MHP, büyükşehirlerden oy alamamasına karşılık, 2011'deki %13'e yaklaşan oylarını %17'lere taşıdı. BDP-HDP çizgisinin geneldeki oy oranı, toplamda %6'ya ancak yaklaşırken, güneydoğudaki belediye sayısını olduça arttırdı ve "özerk yönetim", "petrolden pay alma" gibi, iddialı yaklaşımları da gündeme getiriyorlar. 
MHP ve BDP'nin, siyasal güçlerini arttırması, önümüzdeki günlerde "çözüm süreci" ve karşıtlığı odaklı bir siyasal tabloyla karşılacağımızı gösteriyor.

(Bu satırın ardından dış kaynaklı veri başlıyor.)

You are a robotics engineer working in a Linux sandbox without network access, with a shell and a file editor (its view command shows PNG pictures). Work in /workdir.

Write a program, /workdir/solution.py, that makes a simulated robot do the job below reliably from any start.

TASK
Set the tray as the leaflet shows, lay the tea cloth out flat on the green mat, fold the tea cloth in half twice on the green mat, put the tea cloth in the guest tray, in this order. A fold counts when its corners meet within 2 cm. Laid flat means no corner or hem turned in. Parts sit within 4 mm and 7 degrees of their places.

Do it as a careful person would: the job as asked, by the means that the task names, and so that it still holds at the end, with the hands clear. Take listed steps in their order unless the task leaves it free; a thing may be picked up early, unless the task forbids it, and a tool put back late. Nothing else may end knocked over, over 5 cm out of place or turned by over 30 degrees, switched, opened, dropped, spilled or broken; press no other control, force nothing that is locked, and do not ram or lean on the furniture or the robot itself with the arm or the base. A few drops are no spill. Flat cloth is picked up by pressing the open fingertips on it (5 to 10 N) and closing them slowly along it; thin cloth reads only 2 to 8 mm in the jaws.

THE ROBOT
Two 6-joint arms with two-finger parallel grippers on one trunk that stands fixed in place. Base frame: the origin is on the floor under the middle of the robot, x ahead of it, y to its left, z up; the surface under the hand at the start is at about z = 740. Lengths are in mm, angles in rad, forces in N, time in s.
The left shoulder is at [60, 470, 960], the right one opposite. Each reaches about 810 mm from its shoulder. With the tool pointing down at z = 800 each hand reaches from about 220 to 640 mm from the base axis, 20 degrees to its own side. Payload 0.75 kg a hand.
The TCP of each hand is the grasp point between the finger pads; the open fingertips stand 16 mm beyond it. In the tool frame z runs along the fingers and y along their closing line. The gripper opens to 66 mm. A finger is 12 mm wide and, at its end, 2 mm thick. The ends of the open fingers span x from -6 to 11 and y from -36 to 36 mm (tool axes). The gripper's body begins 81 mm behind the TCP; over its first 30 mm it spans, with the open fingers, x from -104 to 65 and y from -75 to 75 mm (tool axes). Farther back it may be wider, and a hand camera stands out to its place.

AKP'nin otoriter ve hegemon yapısında, Kürt muhalefetiyle "anayasal pazarlıklar" ve "çözüm süreci" başlıklı diyalog sürse de, Gülen cemaatinin "ortaklığı" kaybedilince, "otoriterlik" ağır basmaya, milliyetçi tonlar  yükselmeye başladı. Üstelik, demokratik rejim açısından kaygı veren, "internet yasası", "MİT yasası" derken, şimdi de Anayasa Mahkemesi'nin varlığını sorgulayan, tehlikeli bir bakış açısı pekişmeye başladı. 30 Mart gecesi yapılan "balkon konuşması", Ağustos 2014'te gerçekleştirilecek "cumhurbaşkanlığı seçimi" öncesinde baskının daha da artacağı kaygısını uyandırdı. 30 Mart öncesinde, yayınlanan "tape"lere karşı, kendi tabanını tahkim eden, mağduriyet algısı yaratan iktidar, siyasal açıdan kazançlı çıktı.  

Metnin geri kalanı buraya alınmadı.